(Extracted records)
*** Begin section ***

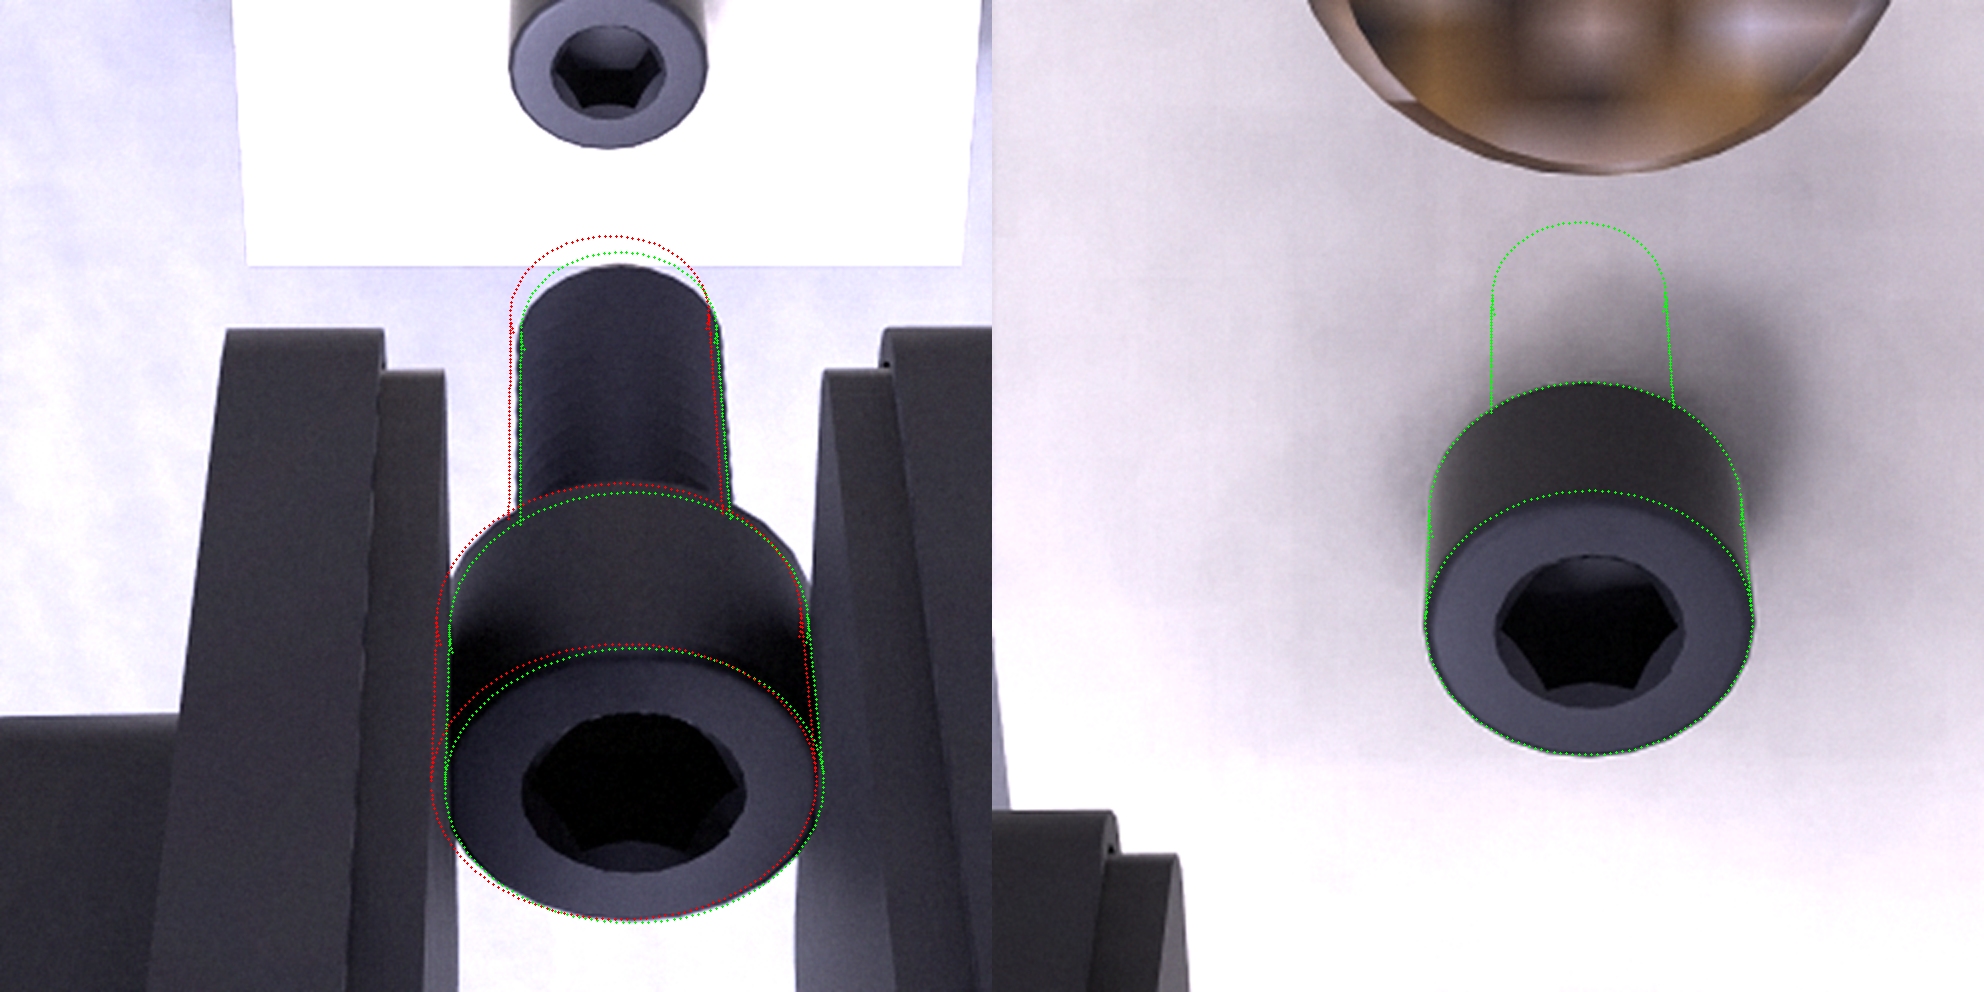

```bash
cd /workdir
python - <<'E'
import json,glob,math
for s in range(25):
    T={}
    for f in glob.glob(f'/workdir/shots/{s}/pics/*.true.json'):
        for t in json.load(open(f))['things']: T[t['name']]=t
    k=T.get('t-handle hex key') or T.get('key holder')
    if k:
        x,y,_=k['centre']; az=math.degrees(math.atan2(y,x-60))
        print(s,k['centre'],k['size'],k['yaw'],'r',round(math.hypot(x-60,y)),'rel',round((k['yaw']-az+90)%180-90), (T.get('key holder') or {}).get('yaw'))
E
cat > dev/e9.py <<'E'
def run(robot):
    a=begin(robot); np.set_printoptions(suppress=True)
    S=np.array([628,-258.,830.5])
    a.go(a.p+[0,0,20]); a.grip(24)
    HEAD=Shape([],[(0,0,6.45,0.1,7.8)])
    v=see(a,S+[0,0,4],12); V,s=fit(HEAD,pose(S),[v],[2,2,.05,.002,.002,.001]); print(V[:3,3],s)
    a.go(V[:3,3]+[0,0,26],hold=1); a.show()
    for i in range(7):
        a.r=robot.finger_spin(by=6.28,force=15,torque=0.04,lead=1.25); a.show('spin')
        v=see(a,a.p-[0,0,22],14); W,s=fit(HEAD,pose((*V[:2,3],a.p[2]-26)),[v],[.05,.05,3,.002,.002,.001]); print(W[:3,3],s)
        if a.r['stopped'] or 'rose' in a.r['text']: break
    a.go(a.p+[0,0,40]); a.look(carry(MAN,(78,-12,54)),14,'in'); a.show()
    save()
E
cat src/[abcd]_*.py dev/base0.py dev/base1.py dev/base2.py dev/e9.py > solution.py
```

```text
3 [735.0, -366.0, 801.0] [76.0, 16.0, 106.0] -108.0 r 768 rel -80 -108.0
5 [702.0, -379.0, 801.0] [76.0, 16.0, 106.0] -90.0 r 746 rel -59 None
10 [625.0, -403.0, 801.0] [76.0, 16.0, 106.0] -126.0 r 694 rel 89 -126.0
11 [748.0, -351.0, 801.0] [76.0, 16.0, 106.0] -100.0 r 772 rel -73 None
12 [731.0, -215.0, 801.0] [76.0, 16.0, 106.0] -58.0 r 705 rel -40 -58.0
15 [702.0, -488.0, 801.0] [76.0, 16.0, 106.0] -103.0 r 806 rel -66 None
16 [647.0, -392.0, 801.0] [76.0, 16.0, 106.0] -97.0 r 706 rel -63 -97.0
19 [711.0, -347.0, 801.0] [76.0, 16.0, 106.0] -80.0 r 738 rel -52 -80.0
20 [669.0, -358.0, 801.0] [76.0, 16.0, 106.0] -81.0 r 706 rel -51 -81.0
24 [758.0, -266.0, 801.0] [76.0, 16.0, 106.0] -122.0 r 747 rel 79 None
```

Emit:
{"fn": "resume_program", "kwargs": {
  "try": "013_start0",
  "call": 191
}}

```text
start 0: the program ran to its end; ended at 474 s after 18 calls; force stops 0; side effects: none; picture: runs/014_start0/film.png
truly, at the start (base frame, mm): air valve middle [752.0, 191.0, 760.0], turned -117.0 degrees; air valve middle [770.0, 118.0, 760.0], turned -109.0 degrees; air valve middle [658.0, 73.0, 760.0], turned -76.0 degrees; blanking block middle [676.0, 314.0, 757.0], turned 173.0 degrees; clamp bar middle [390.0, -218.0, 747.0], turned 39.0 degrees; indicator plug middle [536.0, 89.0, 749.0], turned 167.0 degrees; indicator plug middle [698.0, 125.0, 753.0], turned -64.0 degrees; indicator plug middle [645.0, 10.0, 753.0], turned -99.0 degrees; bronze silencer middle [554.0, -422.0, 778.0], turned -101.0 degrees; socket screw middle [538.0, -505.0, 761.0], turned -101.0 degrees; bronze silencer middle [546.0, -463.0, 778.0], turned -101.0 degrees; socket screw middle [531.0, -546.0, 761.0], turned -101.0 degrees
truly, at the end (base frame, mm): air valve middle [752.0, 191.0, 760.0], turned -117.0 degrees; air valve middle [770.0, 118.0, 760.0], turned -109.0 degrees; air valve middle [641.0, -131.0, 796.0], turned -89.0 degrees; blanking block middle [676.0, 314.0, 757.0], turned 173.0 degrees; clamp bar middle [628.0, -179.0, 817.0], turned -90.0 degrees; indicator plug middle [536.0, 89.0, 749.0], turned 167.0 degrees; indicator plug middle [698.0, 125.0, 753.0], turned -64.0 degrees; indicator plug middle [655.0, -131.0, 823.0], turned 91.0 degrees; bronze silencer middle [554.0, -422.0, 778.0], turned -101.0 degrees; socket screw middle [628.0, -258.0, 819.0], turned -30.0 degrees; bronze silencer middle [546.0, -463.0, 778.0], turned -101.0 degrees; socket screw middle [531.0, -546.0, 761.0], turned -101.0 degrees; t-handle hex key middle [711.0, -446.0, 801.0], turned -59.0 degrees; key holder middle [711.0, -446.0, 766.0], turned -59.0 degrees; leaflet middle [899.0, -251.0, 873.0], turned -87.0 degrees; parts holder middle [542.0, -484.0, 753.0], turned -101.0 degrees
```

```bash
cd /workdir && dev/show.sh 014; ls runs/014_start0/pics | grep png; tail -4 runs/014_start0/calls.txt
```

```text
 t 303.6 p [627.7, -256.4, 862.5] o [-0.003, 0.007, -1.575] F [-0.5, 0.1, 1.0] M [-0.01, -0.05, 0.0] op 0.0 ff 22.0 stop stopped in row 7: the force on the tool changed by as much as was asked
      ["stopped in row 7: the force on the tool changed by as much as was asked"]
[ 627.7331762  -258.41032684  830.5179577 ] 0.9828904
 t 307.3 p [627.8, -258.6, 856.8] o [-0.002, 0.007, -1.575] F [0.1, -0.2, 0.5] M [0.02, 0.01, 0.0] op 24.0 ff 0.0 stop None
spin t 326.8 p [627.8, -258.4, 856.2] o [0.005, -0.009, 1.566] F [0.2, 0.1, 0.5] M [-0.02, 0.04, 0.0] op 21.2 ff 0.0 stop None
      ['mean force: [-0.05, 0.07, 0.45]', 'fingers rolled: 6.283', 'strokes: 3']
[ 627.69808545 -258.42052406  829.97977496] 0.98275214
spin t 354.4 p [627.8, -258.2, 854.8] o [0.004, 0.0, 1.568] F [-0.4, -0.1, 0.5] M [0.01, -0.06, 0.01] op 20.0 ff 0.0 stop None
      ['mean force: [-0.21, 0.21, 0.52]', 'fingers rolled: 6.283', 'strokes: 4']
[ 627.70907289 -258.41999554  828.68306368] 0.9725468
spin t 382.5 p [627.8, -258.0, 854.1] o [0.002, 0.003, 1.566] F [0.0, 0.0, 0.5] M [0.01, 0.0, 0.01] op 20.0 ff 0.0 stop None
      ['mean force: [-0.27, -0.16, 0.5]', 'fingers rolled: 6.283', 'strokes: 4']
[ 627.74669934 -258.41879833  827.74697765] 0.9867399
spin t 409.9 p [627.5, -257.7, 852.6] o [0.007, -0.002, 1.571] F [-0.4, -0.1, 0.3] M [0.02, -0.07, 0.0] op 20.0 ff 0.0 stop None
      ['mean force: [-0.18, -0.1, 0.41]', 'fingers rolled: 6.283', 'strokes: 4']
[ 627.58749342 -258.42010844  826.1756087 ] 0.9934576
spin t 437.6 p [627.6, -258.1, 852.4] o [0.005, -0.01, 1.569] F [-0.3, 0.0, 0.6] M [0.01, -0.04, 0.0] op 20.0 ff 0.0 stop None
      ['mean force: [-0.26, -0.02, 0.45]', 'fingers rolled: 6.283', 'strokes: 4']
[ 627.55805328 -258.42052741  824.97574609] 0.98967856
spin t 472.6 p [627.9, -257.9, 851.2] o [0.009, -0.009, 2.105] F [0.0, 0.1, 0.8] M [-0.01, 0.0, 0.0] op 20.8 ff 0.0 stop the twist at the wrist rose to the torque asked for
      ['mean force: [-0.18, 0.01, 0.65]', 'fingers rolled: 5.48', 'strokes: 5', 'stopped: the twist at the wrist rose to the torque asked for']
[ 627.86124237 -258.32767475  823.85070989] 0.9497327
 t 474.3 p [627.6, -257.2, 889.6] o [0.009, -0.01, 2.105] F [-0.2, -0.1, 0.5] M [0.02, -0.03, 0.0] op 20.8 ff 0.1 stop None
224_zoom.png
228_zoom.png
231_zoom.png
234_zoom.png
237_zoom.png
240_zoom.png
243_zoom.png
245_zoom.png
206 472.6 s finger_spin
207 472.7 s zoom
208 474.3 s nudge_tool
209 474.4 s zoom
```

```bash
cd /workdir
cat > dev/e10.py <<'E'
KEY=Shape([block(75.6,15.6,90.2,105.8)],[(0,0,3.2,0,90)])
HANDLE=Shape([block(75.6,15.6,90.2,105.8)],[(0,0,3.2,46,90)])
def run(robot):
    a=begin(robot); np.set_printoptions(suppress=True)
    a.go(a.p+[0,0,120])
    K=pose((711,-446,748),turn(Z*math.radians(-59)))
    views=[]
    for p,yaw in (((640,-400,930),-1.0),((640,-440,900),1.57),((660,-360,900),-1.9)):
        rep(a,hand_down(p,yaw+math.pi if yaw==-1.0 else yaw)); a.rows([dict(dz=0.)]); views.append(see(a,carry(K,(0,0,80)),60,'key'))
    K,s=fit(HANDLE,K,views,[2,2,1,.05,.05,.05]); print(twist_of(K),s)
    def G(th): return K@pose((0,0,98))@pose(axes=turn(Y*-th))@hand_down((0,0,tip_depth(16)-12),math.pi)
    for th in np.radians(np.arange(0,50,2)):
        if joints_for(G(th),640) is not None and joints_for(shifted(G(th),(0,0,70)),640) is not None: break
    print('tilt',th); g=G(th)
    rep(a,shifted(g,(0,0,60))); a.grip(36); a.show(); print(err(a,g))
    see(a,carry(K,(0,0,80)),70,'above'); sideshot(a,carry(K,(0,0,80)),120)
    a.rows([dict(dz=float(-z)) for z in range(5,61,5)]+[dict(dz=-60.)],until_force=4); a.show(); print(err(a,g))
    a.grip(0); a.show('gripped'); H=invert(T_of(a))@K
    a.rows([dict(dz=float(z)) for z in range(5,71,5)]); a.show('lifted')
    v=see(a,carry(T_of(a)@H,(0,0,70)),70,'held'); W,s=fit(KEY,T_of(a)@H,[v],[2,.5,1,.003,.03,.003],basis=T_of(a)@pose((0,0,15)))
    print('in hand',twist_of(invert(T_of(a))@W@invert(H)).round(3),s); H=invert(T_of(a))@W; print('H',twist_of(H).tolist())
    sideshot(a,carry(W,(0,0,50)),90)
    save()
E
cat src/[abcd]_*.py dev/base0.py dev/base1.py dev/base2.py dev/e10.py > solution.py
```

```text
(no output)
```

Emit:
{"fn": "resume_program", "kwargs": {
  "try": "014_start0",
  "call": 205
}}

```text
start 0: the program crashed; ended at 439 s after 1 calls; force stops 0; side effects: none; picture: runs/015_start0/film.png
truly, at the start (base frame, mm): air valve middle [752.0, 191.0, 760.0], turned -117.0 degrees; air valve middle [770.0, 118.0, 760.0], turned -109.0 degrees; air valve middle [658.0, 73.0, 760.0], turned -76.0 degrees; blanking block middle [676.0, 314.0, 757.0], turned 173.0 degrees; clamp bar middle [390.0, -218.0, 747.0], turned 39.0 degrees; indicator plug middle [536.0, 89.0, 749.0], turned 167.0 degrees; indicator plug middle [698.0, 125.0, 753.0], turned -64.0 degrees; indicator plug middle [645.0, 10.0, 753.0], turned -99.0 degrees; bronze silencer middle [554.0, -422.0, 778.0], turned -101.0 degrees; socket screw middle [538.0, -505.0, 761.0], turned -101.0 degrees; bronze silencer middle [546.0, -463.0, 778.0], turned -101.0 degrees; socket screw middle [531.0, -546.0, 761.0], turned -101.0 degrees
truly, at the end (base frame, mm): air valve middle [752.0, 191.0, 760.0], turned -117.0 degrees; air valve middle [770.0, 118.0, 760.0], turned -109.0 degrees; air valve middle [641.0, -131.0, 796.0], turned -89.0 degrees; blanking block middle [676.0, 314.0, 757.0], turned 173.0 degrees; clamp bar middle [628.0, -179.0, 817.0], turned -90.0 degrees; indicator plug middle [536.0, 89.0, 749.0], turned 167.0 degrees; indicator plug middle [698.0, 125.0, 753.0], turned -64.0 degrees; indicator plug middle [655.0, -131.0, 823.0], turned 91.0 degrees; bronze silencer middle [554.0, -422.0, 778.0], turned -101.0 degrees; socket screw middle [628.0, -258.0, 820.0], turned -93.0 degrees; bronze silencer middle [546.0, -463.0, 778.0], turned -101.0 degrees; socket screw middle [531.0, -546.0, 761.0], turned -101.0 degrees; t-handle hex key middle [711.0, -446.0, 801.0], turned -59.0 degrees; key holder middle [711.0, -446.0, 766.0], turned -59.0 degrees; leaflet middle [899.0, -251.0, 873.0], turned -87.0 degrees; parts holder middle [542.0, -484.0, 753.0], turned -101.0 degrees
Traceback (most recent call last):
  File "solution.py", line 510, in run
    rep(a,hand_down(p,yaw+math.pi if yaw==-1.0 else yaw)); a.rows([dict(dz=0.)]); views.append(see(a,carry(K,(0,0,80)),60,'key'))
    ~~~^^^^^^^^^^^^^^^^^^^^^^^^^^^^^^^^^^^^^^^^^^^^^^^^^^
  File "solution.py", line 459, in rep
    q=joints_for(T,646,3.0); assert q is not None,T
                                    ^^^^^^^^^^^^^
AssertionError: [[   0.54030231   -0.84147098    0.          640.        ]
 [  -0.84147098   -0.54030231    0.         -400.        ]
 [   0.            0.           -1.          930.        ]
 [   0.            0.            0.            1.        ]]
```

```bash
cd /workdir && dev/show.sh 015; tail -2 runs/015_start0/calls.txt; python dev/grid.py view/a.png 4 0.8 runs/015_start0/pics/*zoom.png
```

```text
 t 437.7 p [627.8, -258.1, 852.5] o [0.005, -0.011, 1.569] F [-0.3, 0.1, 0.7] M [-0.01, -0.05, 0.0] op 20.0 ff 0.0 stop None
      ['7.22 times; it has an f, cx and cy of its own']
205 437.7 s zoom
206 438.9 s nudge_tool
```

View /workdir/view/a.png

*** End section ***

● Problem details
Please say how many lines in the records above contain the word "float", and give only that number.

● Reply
2